Often draped in a red Gucci scarf, Sharif's political fortunes have risen and fallen on his relationship with Pakistan's powerful military establishment -- the country's true kingmakers.


The 74-year-old is one of the nation's wealthiest men, with a fortune earned in the steel business, but is admired by supporters for his approachable "man of the soil" demeanour. Nawaz first took power in 1990 with the blessing of the establishment but was forced out three years later by corruption allegations -- a theme that has dogged his career.


Between terms in power, he has spent years in jail or exile -- forced and voluntary -- in Saudi Arabia and London, where the Sharif family have extensive luxury properties, only to return to Pakistan each time with renewed zeal. Stung by the nationalisation of the family steel business -- which he later regained control of -- Sharif is a fiscal conservative and champion of economic liberalisation and free markets.


He oversaw the privatisation of several key state enterprises -- including banks and energy producers -- in a process critics say was riven by corruption.


He was also one of the key drivers of the $60 billion China-Pakistan Economic Corridor (CPEC) that has underpinned relations between Islamabad and Beijing in the last decade. - Military coup - He was premier when Pakistan announced in 1998 that it had become a nuclear-armed power, weeks after India did the same. During his various stints as prime minister he was accused of stacking courts with loyalist judges, tinkering with the constitution, and rigging provincial elections to shore up his party's power bases.


His second term lasted two years and ended in 1999 with him deposition in a military coup after plotting to sideline army chief of staff Pervez Musharraf.


Sharif narrowly avoided the death sentence in a hastily convened trial before being sent into exile. More than a decade later he was back in power in 2013, in part because of his brother's diligent performance as chief minister of Punjab, Pakistan's most populous province and its most powerful constituency.


But fresh graft allegations emerged when his children were named in the 2016 Panama Papers leak for holding offshore companies. He was later convicted over separate corruption allegations and disqualified from office for life -- the third time that he failed to complete a full term.

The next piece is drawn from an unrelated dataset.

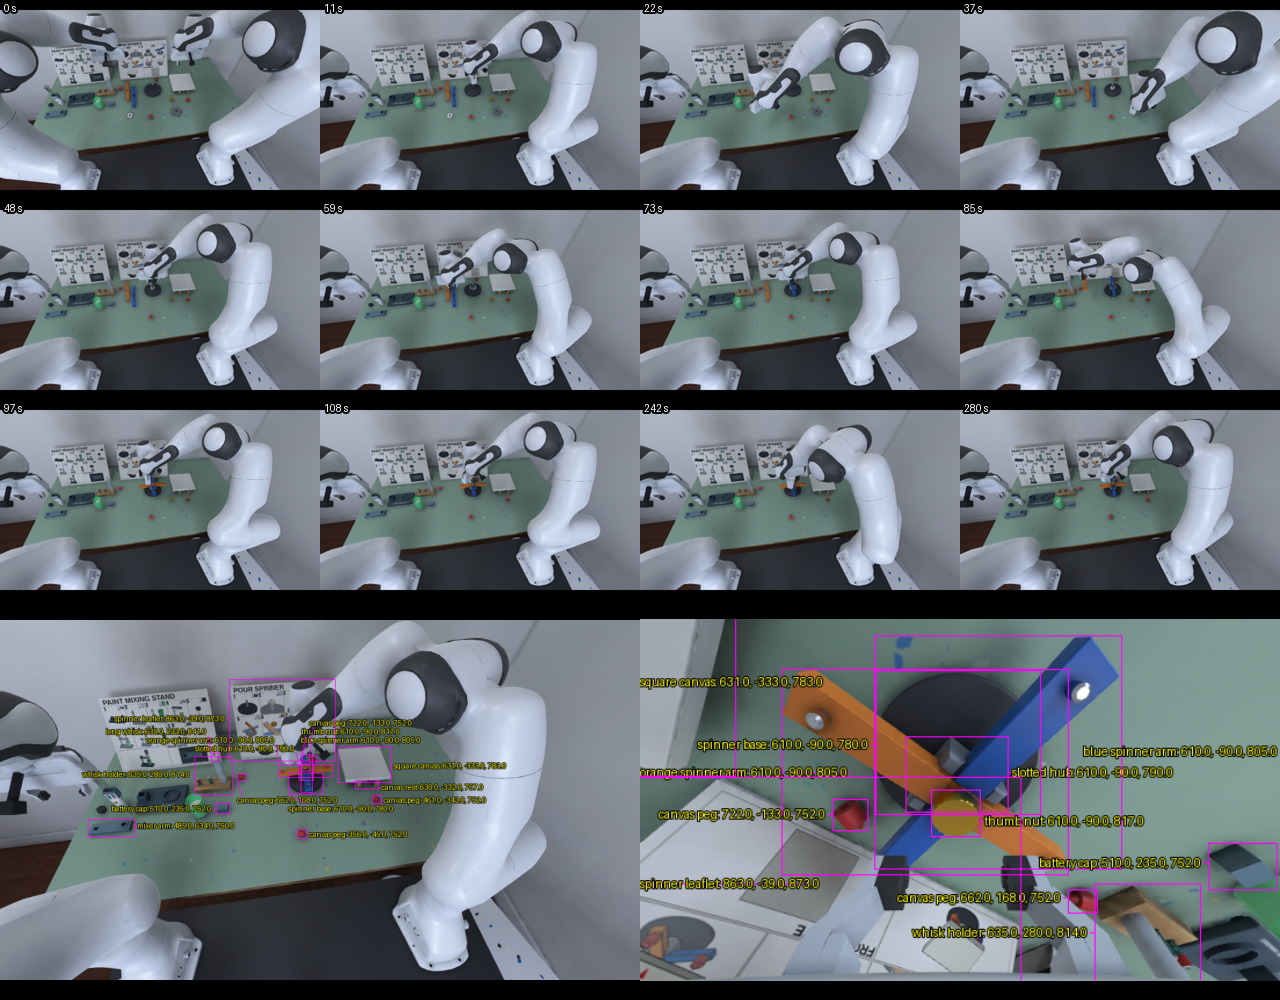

Less than a year into a seven-year prison sentence he was granted permission to travel to the United Kingdom for medical care and then declined to return. But with Khan falling spectacularly out of favour with the military, Sharif's fortunes began to change last year.


His return has been smoothed by legal changes reducing the period lawmakers can be barred from elections.


One by one his convictions have been overturned or quashed in recent weeks, leaving the "Lion of Punjab" with the chance to roar again.